The Poconos, including Monroe County, have seen an influx of second-home owners from New York and North Jersey, as well as renters, looking to escape more densely-populated areas. Many of them, Cruz said, are not accustomed to the ways of trash pickup in rural areas. Often, they wind up simply dumping along the side of the road and in other places trash doesn’t belong.

“For instance, we saw a huge uptick in people using other companies’ dumpsters to get rid of their trash,” he said. “That’s illegal. They rent those dumpsters for themselves, not for public use.”

Cruz is currently investigating an Airbnb property where renters are improperly disposing of trash.

Rob Dubas, a program director with the nonprofit Keep Pennsylvania Beautiful, works with land and business owners who’ve experienced consistent dumping by providing surveillance cameras. He said the recent problems with trash collection and dumping are not limited to rural areas, noting Philadelphia’s recent collection delays.

“Philadelphia city parks, like state parks, have been having a lot of illegal dumping and littering, too,” he said.

» READ MORE: Can you get fined for throwing your trash out on the wrong day right now?

One problem that is unique to rural areas, Dubas said, is trash burning. While it’s illegal to burn anything but brush in Monroe County, Dubas said, some rural townships have no laws against it.

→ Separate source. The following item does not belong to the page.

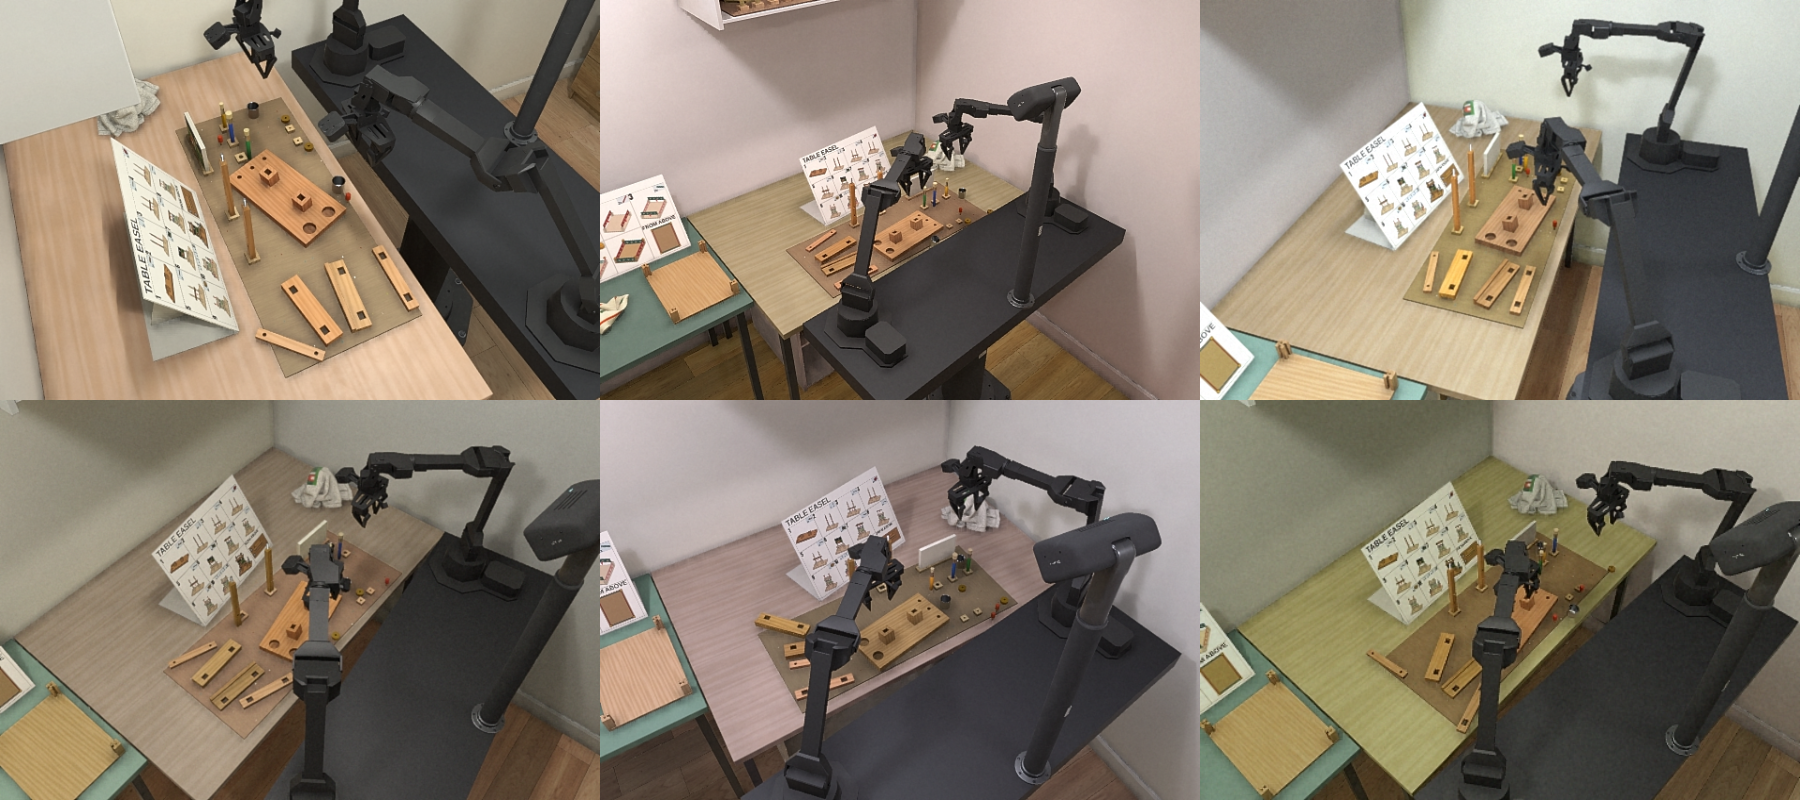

“There’s definitely some people who do burn their household trash,” he said, “and that includes plastics and even televisions.”

Dubas said Pennsylvania has done a lot of work to reduce “legacy” dumps, places where generations have dumped large amounts of trash.

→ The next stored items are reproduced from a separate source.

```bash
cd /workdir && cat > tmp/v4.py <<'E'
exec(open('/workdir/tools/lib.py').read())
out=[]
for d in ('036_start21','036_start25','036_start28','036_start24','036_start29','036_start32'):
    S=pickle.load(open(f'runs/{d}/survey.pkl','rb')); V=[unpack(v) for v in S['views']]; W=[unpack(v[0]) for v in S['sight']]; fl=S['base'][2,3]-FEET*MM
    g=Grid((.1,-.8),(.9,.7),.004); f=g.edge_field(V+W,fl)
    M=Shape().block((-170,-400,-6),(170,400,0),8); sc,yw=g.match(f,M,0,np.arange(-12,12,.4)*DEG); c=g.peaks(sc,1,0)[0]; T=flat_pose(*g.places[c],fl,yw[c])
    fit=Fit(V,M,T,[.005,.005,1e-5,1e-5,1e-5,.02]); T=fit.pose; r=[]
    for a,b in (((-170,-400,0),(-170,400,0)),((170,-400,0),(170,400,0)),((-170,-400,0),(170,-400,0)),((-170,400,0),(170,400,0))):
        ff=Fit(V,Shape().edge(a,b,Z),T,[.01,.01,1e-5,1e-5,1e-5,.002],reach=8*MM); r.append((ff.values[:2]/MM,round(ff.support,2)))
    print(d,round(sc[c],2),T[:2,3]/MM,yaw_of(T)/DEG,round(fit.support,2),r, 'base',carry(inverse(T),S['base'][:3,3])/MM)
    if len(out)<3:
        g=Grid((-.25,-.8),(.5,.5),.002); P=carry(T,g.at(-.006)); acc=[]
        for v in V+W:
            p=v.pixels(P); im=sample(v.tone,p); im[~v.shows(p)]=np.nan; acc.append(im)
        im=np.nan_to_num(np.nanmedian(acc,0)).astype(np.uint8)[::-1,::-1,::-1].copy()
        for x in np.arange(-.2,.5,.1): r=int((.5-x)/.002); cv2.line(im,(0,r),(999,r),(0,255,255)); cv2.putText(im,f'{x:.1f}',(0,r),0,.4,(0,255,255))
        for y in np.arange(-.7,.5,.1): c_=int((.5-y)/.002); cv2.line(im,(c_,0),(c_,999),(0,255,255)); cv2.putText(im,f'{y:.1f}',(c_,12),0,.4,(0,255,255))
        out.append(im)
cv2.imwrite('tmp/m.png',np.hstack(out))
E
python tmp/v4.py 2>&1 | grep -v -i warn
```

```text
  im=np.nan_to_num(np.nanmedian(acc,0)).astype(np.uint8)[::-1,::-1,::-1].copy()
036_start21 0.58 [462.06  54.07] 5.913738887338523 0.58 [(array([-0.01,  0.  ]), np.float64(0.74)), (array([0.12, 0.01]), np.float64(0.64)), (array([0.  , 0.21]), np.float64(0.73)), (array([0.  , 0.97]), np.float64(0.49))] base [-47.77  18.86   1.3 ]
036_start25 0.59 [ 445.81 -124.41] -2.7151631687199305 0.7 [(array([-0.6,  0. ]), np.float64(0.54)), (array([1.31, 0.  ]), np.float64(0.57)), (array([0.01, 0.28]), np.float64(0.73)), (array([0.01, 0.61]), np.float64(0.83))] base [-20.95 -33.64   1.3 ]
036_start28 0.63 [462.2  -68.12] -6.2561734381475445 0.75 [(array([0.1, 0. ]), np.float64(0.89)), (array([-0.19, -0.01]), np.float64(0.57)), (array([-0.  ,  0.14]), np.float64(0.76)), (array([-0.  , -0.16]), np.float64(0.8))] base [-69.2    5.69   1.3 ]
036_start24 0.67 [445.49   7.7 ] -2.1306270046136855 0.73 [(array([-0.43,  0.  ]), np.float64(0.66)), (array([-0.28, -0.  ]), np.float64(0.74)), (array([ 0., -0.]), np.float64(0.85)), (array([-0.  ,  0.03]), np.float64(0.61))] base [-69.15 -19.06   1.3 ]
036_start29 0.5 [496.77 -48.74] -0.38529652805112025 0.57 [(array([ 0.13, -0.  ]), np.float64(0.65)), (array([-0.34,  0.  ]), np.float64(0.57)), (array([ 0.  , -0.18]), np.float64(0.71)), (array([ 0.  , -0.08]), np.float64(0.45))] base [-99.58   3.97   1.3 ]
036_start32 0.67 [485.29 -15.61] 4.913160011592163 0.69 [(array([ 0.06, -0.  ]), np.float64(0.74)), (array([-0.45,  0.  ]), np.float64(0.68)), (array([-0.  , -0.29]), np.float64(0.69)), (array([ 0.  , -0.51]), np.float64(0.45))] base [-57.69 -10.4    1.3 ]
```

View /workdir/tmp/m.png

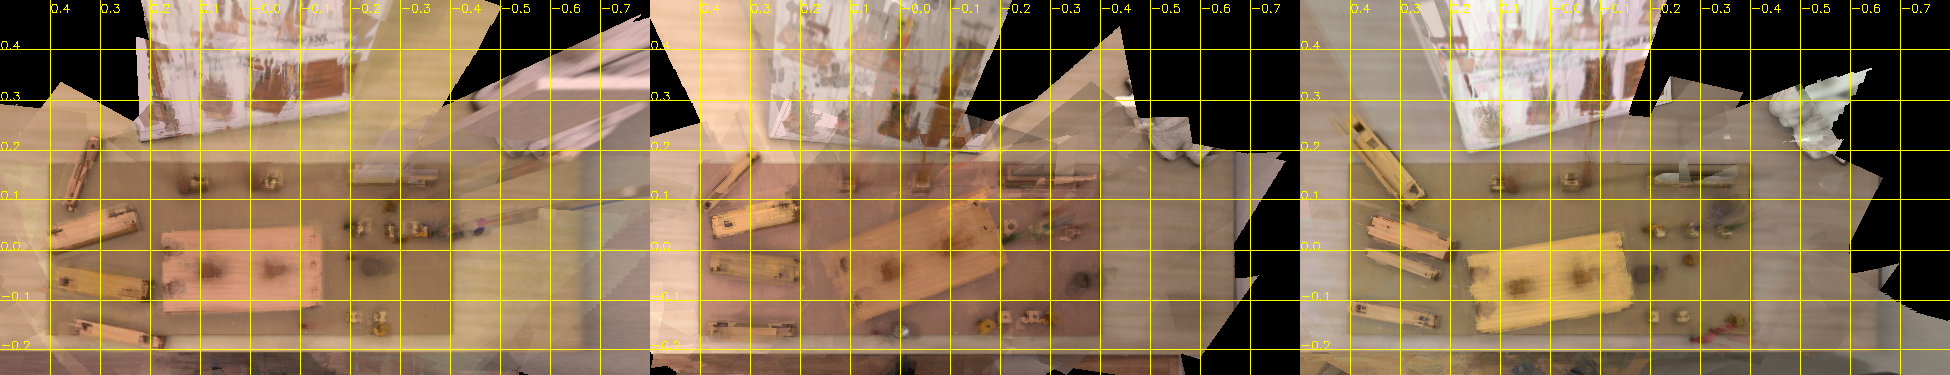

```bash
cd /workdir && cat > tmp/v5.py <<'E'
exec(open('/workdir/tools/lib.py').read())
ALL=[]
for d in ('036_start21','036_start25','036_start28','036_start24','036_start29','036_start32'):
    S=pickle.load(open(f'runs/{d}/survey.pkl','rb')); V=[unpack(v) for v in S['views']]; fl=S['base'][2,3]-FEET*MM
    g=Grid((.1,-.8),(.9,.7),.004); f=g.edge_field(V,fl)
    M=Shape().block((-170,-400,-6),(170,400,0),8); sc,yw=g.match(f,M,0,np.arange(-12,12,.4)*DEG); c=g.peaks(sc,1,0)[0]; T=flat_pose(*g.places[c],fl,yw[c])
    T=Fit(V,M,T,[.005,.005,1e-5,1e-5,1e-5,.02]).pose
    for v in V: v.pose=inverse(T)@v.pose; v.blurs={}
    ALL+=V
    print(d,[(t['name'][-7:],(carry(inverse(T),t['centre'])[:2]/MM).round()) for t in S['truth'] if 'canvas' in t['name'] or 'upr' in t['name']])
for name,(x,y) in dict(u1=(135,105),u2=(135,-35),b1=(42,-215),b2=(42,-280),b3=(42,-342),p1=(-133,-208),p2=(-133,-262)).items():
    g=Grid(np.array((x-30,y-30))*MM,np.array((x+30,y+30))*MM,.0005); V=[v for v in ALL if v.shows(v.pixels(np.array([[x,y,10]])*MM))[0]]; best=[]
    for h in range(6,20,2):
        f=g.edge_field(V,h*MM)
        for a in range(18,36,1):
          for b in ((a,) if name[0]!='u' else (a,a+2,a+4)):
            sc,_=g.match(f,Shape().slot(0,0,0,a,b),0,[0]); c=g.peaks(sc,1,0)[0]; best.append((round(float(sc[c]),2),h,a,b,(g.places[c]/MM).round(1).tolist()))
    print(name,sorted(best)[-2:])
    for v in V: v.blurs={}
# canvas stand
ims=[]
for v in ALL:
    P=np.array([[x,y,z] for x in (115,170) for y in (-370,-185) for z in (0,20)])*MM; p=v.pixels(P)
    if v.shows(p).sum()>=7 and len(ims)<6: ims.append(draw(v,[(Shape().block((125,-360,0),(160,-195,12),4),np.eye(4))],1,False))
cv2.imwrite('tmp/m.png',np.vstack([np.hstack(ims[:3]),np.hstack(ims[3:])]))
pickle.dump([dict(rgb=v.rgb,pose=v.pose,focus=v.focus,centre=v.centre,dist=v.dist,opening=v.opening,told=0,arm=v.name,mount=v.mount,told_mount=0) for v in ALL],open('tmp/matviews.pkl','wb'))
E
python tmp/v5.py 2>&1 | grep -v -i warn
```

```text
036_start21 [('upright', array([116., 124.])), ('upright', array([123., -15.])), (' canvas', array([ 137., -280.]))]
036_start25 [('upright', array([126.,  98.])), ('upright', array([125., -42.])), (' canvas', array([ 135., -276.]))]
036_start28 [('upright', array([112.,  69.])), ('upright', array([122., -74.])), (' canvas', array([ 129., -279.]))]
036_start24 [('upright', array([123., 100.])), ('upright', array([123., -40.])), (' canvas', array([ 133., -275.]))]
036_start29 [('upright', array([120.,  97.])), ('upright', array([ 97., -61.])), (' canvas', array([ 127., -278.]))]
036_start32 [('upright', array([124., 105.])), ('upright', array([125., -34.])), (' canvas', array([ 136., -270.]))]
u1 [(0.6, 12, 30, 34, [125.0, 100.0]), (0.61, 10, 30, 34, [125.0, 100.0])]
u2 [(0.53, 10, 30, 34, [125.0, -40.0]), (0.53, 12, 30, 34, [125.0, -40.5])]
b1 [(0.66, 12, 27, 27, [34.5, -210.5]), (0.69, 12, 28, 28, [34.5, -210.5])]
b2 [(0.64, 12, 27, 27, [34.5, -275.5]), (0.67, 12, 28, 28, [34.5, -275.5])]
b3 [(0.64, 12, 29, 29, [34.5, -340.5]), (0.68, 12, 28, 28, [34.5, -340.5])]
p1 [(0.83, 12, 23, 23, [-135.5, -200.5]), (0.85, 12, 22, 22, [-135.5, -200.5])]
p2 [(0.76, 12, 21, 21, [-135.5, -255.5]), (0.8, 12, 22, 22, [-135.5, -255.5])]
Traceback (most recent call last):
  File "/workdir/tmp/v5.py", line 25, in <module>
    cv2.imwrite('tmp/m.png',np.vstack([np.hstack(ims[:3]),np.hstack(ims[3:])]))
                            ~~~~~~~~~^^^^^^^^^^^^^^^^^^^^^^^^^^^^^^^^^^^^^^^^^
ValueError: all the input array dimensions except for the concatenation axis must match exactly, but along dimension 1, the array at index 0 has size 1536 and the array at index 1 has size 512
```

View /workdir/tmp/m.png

As for the tires on Covello’s property, Cruz said the culprit was brazen, dumping the pile along one of the county’s busiest roads. Businesses often have to pay a fee to get rid of tires, he said, and many dump them to avoid it. Cruz said the fine for dumping can be as high as $1,000, but since the tires are on Covello’s property, he’s responsible for getting them hauled away.

“This was someone with like a dump truck, obviously at night,” Cruz said. “It’s a shame no one saw it. This poor gentleman doesn’t deserve this.”

Cruz said that a judge could decide whether the dumper would have to reimburse Covello’s expenses, and that the department was trying to work with Covello to ease the burden.

“I have a trailer, and I would probably have to do a couple of loads at a time,” Covello said. “I have a man who does work for me, and he’ll do most of the heavy lifting.”